QUEST FOR HISTORICAL RESOURCES ON HOLODOMOR AND NAZI CRIMINAL ATROCITIES IN UKRAINE AT UCRDC

 

 

        Research historian Tanja Penter was visiting from Heidelberg, Germany and welcomed at UCRDC on March 13-14, 2018, which included an interview. Ms. Penter was searching for materials on the Holodomor Famine Genocide in Soviet Ukraine 1932-33, particularly, first-hand diary accounts, personal letters or oral history interviews about violence perpetrated against individuals or groups of persons. Similarly, she was also keen to come across eye-witness accounts of Nazis and Soviets (and those complicit with them) to commit atrocities of personal violence in occupied Ukraine during World War II. First-hand accounts are preferred for their immediacy and accuracy of events over later made recollections, such as those found in memoirs, where memory sometimes could become compromised.

        Tanja Penter is a professor of Eastern European History at Heidelberg University, Germany. Her research interests include: comparison of dictatorships, Soviet war crimes trials, questions of transitional justice and compensation for Nazi crimes and memory policies in the Soviet Union and its successor states. Her books include: Kohle für Stalin und Hitler. Arbeiten und Leben im Donbass 1929 bis 1953 (Essen 2010). She is a member of the German-Russian and the German-Ukrainian Commission of Historians among other institutions.

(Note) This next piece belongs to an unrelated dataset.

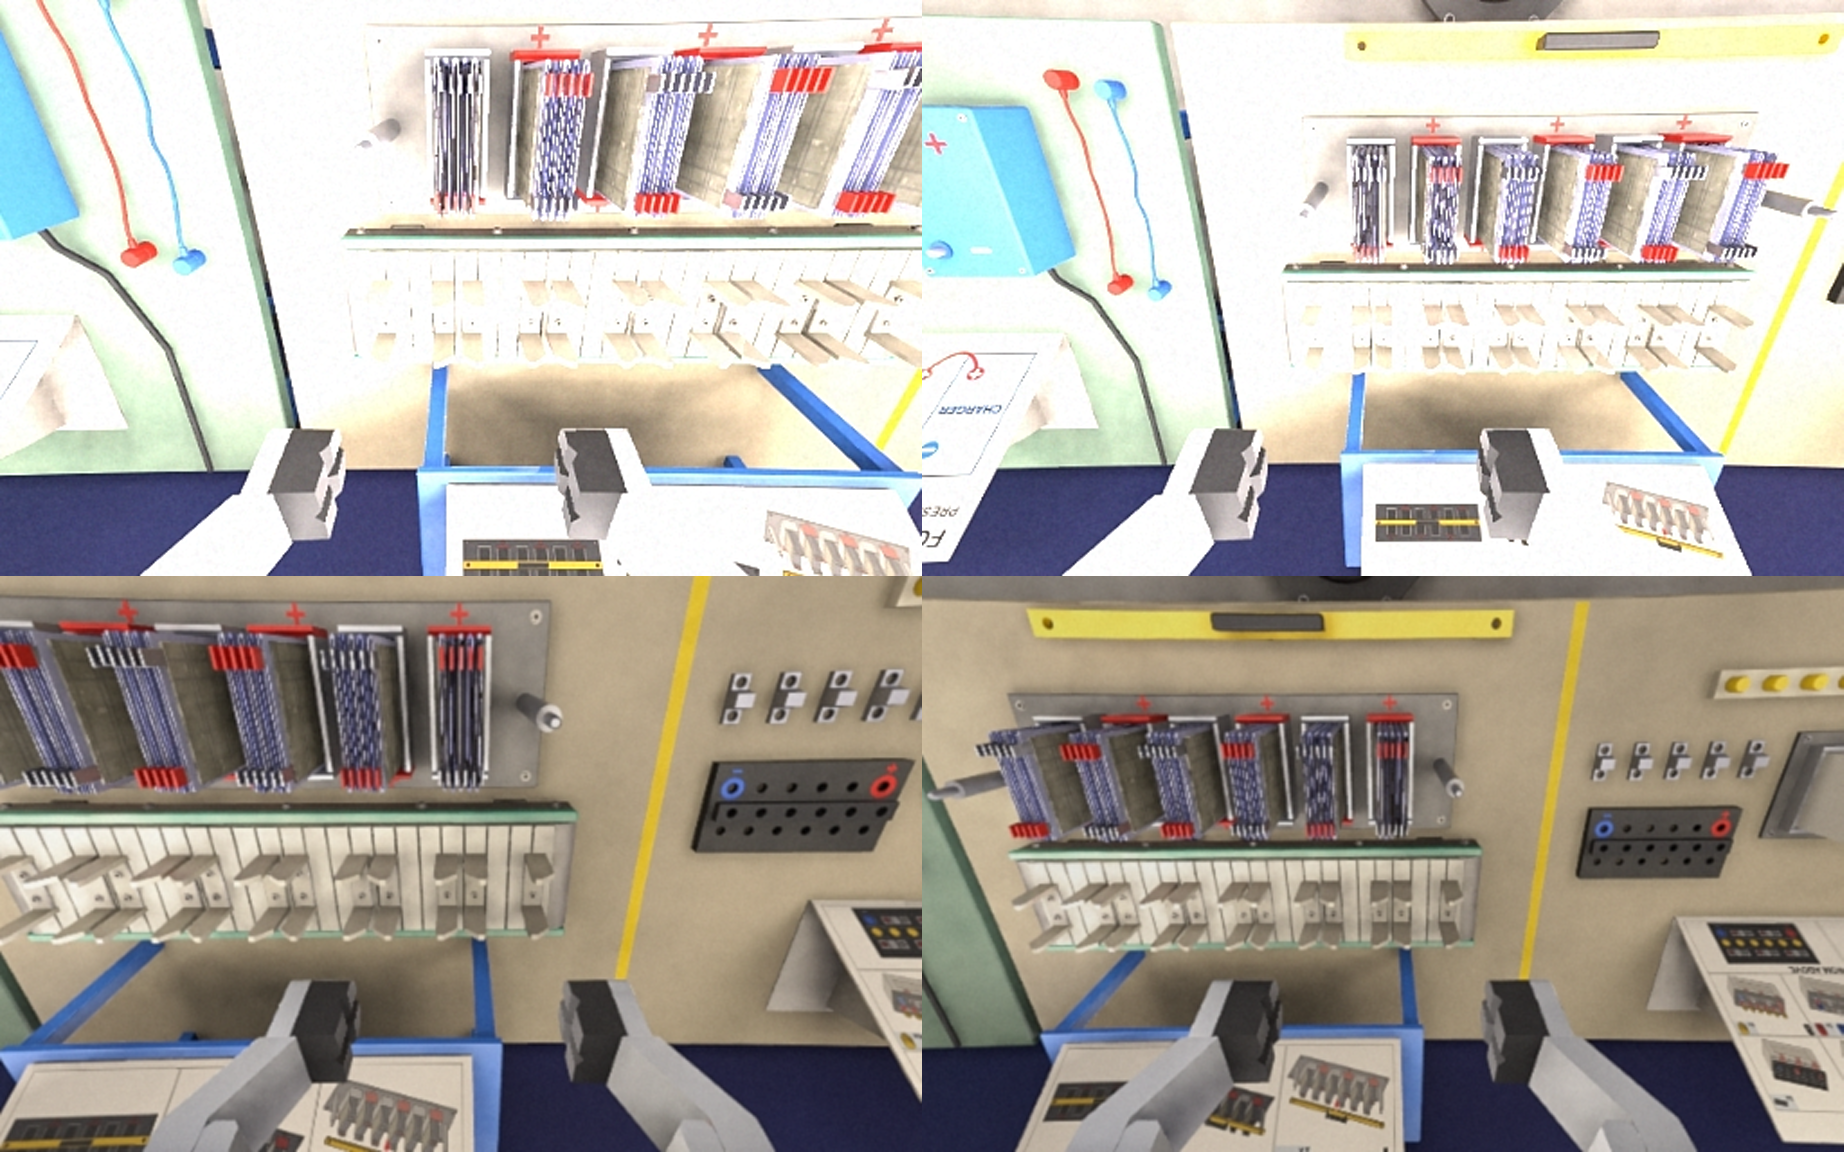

        Prof. Penter was at the University of Toronto, Munk School of Global Affairs, to deliver a talk on March 14 entitled "Child victims and female perpetrators: Dealing with the Nazi-murder of disabled children in the post-war Soviet Union". In November 1943, shortly after the liberation of Nazi occupied Soviet Ukraine, three mass graves with the bodies of 144 disabled children were discovered in Zaporizhia oblast. They had been shot in two mass murder actions by a German SS special unit in October 1941 and in March 1943. Seven male and female former Soviet  employees of the disabled children's colony were put on trial and convicted for complicity with the Germans in the crime. The trial documentation in many ways presents a fascinating historical resource... from Munk School of Global Affairs U of T web-site.

        The Munk talk was sponsored by the Joint Initiative in German and European Studies, Chancellor Rose and Ray Wolfe Chair in Holocaust Studies, Petro Jacyk Program for the Study of Ukraine, and the  Centre for European, Russian, and Eurasian Studies at U of T.                                                             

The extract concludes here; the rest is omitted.